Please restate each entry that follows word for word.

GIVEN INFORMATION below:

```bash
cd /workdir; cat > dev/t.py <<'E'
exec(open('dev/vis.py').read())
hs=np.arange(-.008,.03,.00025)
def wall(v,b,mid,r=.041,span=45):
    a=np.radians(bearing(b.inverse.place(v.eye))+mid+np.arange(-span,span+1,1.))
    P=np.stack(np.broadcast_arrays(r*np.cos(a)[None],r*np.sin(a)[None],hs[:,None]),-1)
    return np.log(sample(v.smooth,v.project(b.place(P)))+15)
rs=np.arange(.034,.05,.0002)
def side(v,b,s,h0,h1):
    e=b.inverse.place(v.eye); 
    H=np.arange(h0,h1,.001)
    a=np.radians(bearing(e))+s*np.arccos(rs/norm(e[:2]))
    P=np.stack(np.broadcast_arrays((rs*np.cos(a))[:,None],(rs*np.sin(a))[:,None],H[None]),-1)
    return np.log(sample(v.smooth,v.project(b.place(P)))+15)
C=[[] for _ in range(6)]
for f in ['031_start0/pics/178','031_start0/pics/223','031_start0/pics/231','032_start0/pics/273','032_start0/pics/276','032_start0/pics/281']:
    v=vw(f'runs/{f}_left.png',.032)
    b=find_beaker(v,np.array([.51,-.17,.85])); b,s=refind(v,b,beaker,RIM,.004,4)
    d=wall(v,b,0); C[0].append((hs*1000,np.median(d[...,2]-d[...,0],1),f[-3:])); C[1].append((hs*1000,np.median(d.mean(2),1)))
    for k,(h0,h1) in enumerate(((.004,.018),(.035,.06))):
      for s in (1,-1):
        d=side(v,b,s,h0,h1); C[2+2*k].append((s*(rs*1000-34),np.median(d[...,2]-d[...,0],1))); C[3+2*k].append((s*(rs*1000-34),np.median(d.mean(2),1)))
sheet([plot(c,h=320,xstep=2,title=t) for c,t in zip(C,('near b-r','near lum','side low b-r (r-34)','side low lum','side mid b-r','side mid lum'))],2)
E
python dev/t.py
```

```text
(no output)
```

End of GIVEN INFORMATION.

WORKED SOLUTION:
```bash
cd /workdir; cat > dev/t.py <<'E'
exec(open('dev/vis.py').read())
hs=np.arange(-.008,.03,.00025)
def wall(v,b,mid,r=.041,span=45):
    a=np.radians(bearing(b.inverse.place(v.eye))+mid+np.arange(-span,span+1,1.))
    P=np.stack(np.broadcast_arrays(r*np.cos(a)[None],r*np.sin(a)[None],hs[:,None]),-1)
    return np.log(sample(v.smooth,v.project(b.place(P)))+15)
rs=np.arange(.034,.05,.0002)
def side(v,b,s,h0,h1):
    e=b.inverse.place(v.eye); 
    H=np.arange(h0,h1,.001)
    a=np.radians(bearing(e))+s*np.arccos(rs/norm(e[:2]))
    P=np.stack(np.broadcast_arrays((rs*np.cos(a))[:,None],(rs*np.sin(a))[:,None],H[None]),-1)
    return np.log(sample(v.smooth,v.project(b.place(P)))+15)
C=[[] for _ in range(6)]
for f in ['031_start0/pics/178','031_start0/pics/223','031_start0/pics/231','032_start0/pics/273','032_start0/pics/276','032_start0/pics/281']:
    v=vw(f'runs/{f}_left.png',.032)
    b=find_beaker(v,np.array([.51,-.17,.85])); b,s=refind(v,b,beaker,RIM,.004,4)
    d=wall(v,b,0); C[0].append((hs*1000,np.median(d[...,2]-d[...,0],1),f[-3:])); C[1].append((hs*1000,np.median(d.mean(2),1)))
    for k,(h0,h1) in enumerate(((.004,.018),(.035,.06))):
      for s in (1,-1):
        d=side(v,b,s,h0,h1); C[2+2*k].append((s*(rs*1000-34),np.median(d[...,2]-d[...,0],1))); C[3+2*k].append((s*(rs*1000-34),np.median(d.mean(2),1)))
sheet([plot(c,h=320,xstep=2,title=t) for c,t in zip(C,('near b-r','near lum','side low b-r (r-34)','side low lum','side mid b-r','side mid lum'))],2)
E
python dev/t.py
```

```text
(no output)
```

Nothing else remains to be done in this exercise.